Syamsul menjabarkan ribuan kendaraan tersebut terdiri dari 584 angkutan umum, 23 metromini, 83 bus besar, 639 truk kontainer, taksi, bajaj, dan pick up. Penilangan tersebut dilakukan di Jalan Enggano, Jalan Raya Cilincing, Jalan Pluit Raya, Jalan RE Martadinata, Jalan Akses Marunda, Jalan Yos Sudarso, dan jalan utama lainnya di Jakarta Utara.

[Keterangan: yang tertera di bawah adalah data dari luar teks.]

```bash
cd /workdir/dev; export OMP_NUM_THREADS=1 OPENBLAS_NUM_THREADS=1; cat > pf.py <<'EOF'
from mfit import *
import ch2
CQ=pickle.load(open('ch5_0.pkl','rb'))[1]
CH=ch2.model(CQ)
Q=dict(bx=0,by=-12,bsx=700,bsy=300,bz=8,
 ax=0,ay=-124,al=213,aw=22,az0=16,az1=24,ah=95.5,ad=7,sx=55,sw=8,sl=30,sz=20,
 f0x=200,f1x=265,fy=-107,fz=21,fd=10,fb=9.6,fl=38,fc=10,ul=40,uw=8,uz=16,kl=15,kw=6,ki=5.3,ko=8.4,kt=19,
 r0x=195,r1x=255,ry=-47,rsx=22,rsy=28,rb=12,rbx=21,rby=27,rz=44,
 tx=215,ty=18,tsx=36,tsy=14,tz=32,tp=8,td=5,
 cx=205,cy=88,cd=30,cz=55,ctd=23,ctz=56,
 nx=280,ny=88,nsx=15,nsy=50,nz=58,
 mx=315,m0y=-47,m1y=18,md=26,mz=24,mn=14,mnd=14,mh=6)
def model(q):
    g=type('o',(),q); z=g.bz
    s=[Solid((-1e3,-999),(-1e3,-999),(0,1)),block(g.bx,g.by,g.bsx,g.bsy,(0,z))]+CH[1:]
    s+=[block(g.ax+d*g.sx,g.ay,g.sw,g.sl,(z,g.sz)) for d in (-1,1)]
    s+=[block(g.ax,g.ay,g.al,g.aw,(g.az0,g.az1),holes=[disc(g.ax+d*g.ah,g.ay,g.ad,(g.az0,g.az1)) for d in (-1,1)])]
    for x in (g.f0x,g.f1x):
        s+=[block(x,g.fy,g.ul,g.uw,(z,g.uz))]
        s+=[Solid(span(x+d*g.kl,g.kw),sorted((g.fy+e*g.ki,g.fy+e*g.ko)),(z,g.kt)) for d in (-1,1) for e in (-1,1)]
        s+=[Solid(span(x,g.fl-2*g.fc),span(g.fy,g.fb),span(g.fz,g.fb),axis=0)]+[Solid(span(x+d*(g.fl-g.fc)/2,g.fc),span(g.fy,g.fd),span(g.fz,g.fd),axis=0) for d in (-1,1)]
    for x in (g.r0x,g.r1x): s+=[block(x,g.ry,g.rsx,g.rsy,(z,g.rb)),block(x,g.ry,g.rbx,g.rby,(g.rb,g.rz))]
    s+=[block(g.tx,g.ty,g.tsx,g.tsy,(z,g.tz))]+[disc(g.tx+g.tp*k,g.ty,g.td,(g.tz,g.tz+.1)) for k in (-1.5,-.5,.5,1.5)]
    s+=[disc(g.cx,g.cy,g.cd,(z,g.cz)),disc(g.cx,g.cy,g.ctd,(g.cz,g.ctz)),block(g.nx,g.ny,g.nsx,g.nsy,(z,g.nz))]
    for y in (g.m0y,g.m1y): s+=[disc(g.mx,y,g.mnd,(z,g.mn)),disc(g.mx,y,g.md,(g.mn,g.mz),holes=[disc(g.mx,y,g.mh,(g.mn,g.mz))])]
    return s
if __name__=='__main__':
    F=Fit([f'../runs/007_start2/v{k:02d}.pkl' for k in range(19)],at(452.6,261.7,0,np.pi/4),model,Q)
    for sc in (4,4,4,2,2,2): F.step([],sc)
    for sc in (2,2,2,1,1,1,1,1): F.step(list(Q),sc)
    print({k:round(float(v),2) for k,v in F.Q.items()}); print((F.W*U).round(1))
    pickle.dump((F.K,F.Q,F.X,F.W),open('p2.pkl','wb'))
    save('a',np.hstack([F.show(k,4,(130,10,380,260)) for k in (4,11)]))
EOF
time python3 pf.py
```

SCROLL TO CONTINUE WITH CONTENT
Untuk truk kontainer besar yang sering memarkirkan kendaraannya di Jalan Akses Marunda dan Jalan Cakung-Cilincing ditahan plat nomornya agar menimbulkan efek jera. Hal ini juga dilakukan karena tidak ada sarana dan prasarana yang dimiliki dinas perhubungan untuk menahan kendaraan besar tersebut.
"Kami tidak bisa menggembok maupun menderek kendaraan berat tersebut, karena alatnya tidak tersedia, sehingga platnya kami copot dan disita. Keberadaan mereka jelas membuat jalan menjadi macet terutama pada sore hari," tutup Syamsul.